Following a process set down by Human Rights Watch, the report redefines apartheid to little resemble the crimes in South Africa and disfigures Jewish-Israelis into a familiar stereotype of greed, cruelty and bloodlust.

Apartheid is a system of legal segregation under which one ethnic group subjugates another, treating citizens of the same state differently based on their ethnicity. Exclusion from schools, professions and public office, segregated toilets and restaurants, and voting prohibition are the manifestations of this crime. Speak to any South African expatriate and they will regale you with the full indignity and inhumanity of the system that once gripped that country.

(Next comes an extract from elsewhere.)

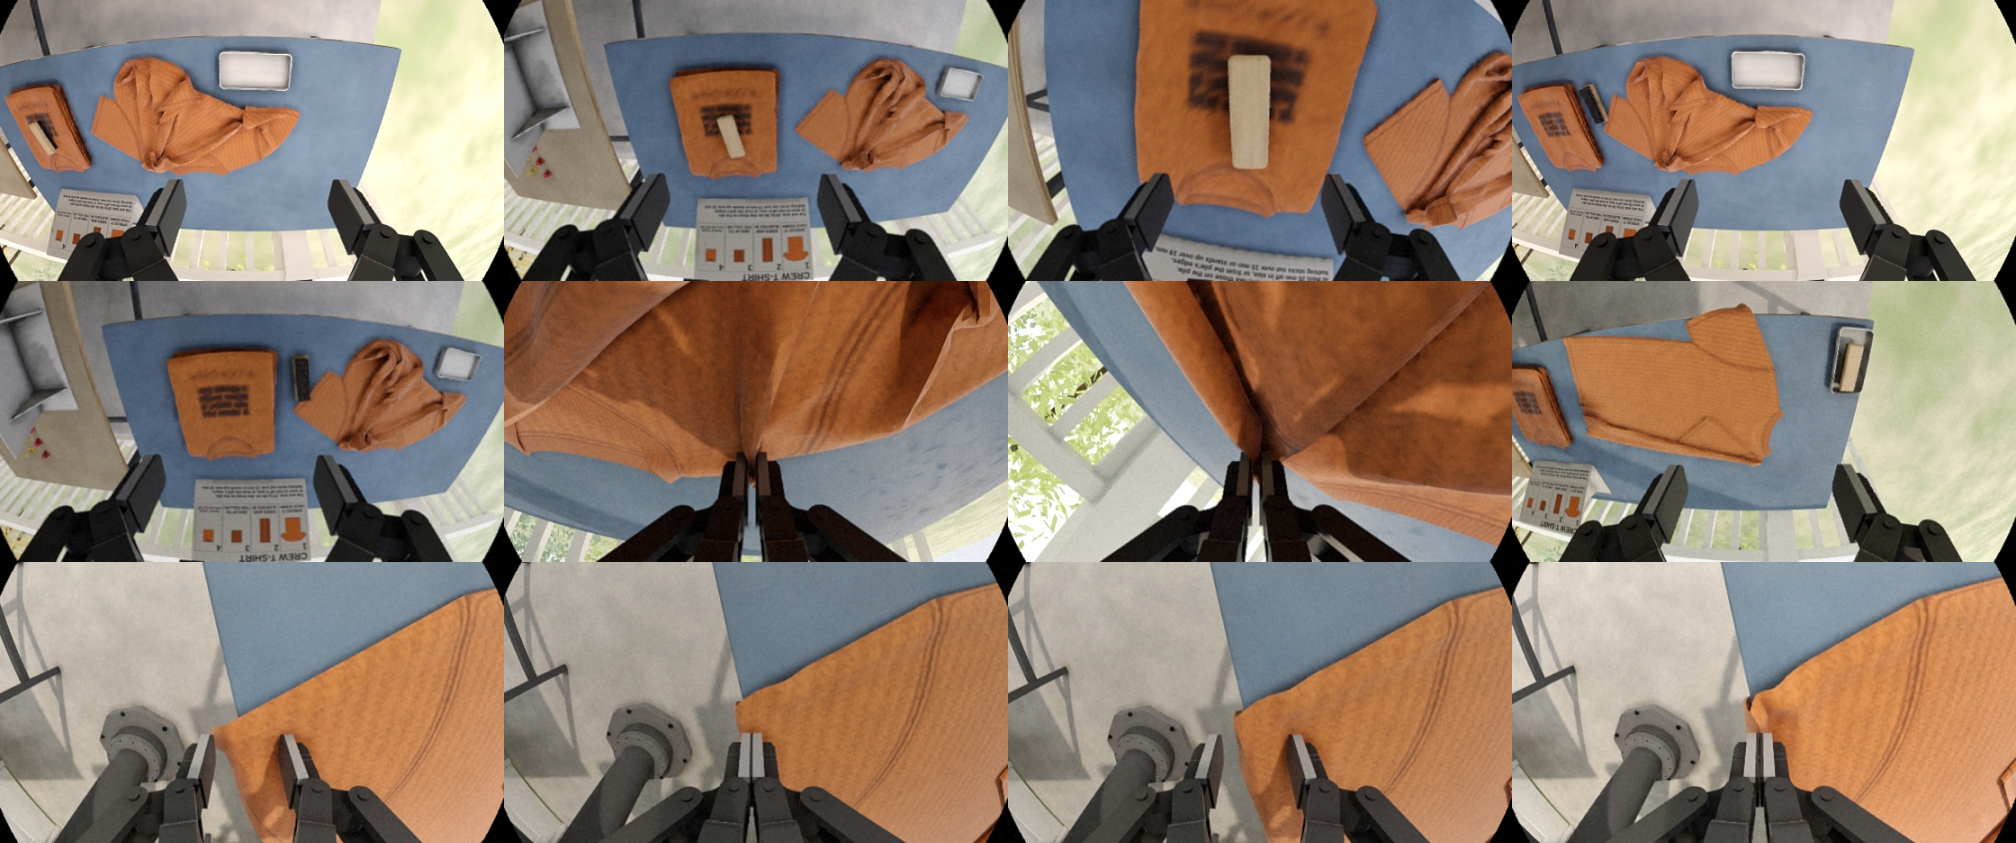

Stand on a street corner in Israel and make up your own mind. Observe the campuses in Haifa, where my family lives, and see Arab-Israeli students in hijabs socialising and studying alongside Jewish-Israeli peers. Forty-one per cent of Haifa University’s students are Arab-Israelis.

Mosque
Mosque in village near Modi’in, Israel. credit: Jews Down Under

In a Harvard University poll, 77 per cent of Arab citizens said they preferred to live in Israel than in any other country. Israel has more than 400 mosques across the country. Ask Amnesty International how many synagogues remain in the Arab world.

Arab citizens of Israel have little interest in Amnesty’s vainglorious, deceitful pronounce­ments on Israel. They have productive lives to lead in every echelon of society, right up to the Islamist party that sits in Israel’s governing coalition. Amnesty knows all this. Why, then, does it invest enormous resources into publishing dangerous lies?

The answer is in the world view that guides its decision-making, its appointment of key researchers and its choice of targets.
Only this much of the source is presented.